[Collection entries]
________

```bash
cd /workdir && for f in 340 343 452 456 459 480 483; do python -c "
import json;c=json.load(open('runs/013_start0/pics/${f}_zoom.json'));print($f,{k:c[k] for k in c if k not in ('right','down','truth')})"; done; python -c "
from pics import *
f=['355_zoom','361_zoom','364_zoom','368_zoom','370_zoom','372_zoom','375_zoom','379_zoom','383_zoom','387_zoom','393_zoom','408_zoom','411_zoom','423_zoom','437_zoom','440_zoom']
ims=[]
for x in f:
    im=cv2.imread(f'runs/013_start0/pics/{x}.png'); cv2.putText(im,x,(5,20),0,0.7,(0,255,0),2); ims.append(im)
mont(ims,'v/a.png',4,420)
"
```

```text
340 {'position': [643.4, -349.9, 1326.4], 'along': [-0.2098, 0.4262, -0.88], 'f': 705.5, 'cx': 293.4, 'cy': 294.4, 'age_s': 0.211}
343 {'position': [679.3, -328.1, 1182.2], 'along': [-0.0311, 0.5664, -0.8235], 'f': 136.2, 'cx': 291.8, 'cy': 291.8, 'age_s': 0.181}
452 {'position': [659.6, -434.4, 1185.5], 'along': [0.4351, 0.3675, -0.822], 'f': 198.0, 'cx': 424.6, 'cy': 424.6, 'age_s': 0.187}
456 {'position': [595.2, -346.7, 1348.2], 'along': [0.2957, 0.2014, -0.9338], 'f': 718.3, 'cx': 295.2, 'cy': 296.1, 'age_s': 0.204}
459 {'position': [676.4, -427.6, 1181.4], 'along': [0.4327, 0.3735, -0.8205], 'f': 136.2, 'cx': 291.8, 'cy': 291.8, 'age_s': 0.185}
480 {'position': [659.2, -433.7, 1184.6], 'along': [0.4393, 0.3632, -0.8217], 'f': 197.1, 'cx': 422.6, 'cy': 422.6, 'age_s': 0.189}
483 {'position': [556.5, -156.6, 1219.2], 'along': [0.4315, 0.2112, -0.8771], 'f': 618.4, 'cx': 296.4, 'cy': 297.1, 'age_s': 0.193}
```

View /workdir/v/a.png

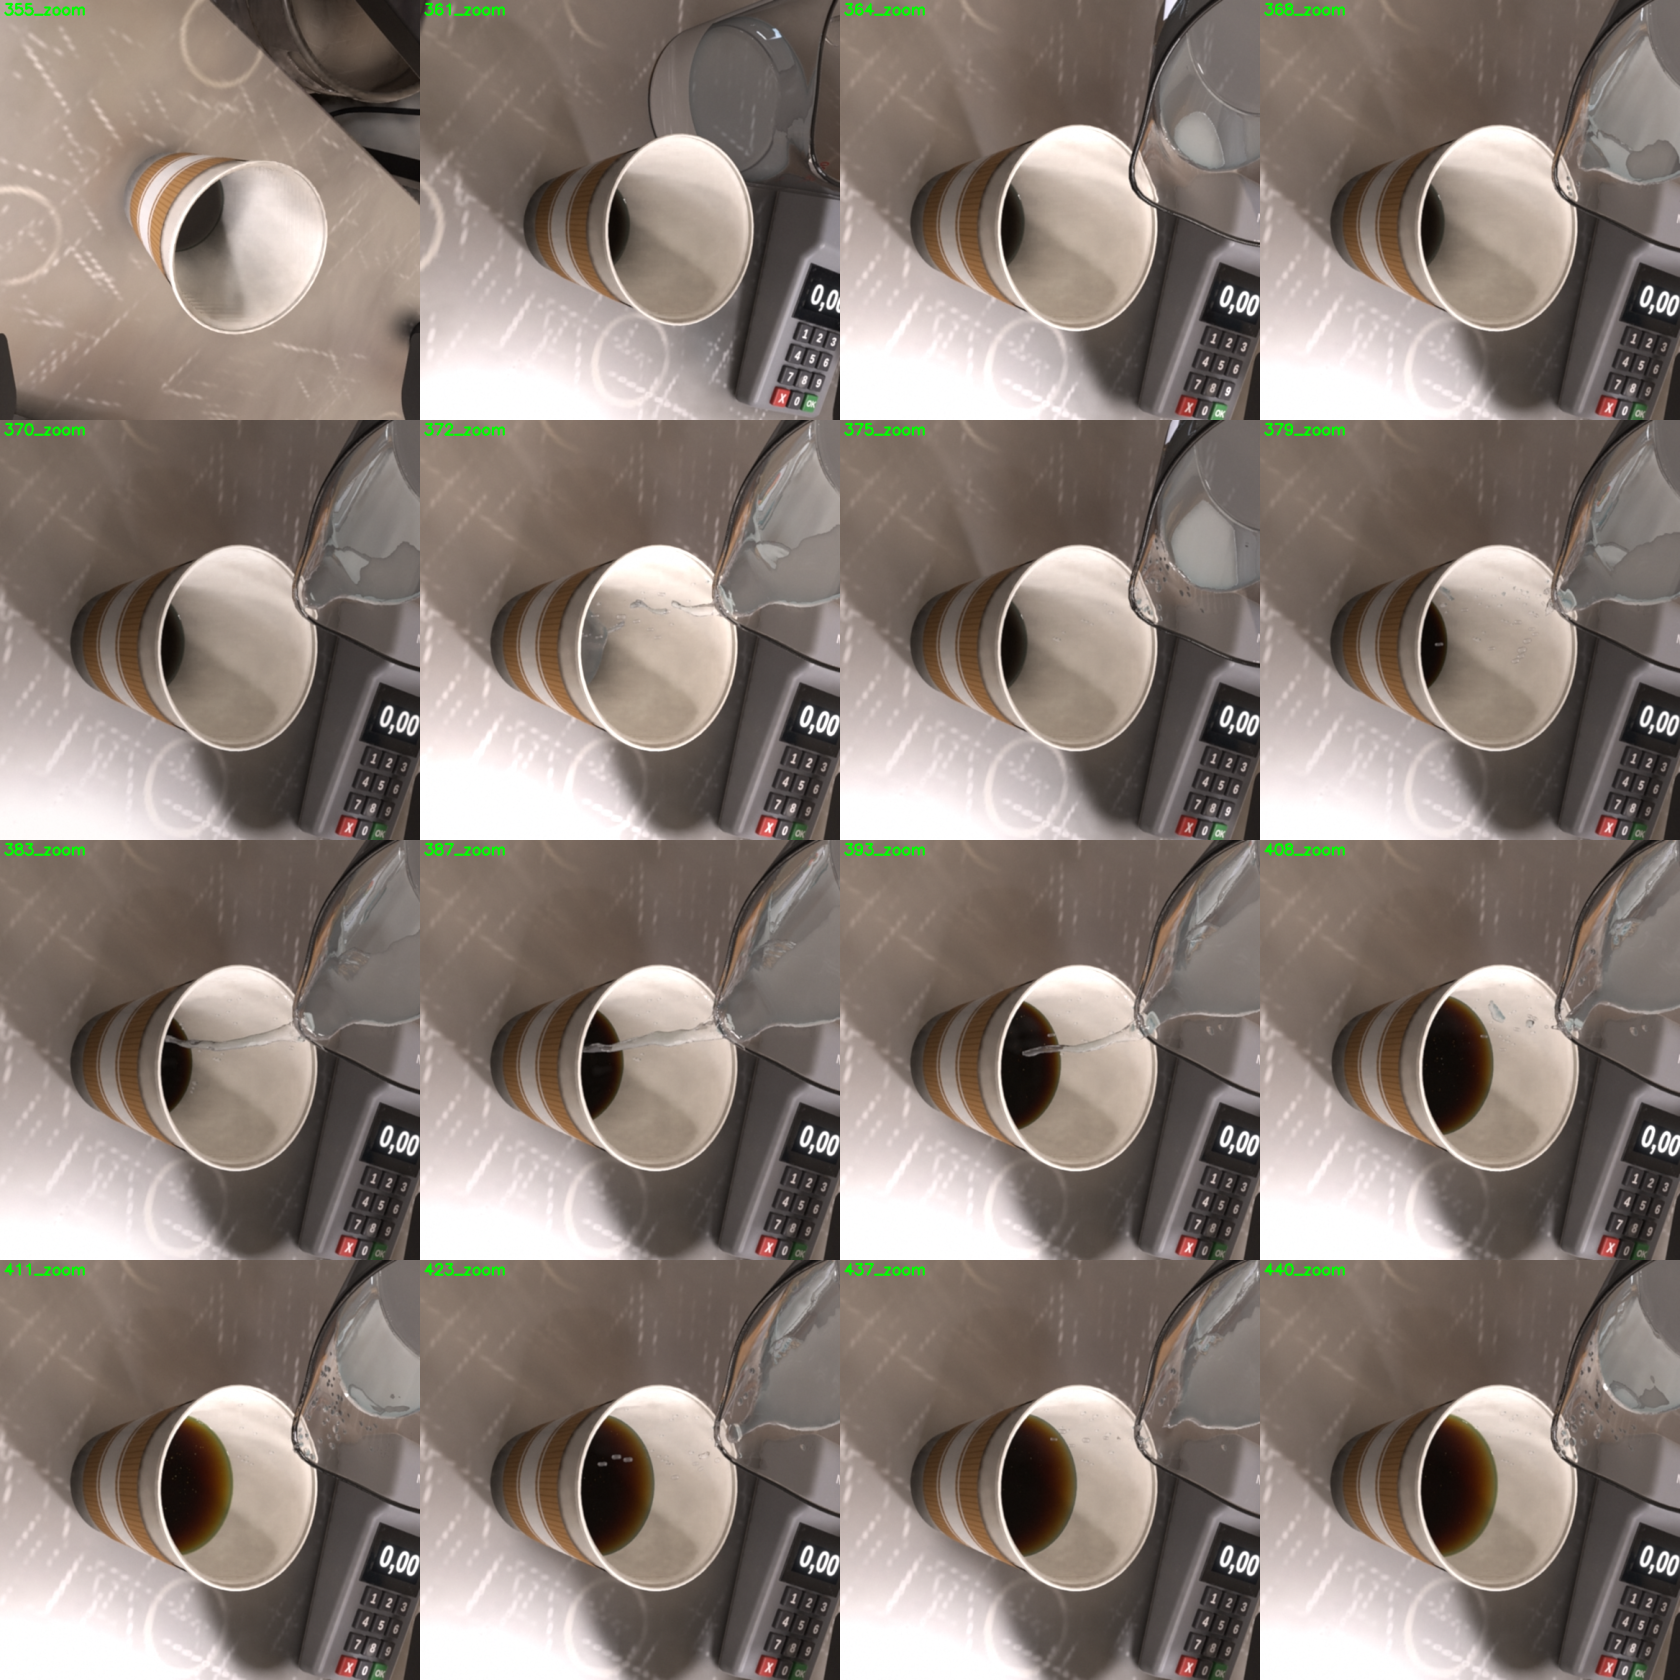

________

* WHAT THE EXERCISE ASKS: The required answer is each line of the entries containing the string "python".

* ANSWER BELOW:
cd /workdir && for f in 340 343 452 456 459 480 483; do python -c "
import json;c=json.load(open('runs/013_start0/pics/${f}_zoom.json'));print($f,{k:c[k] for k in c if k not in ('right','down','truth')})"; done; python -c "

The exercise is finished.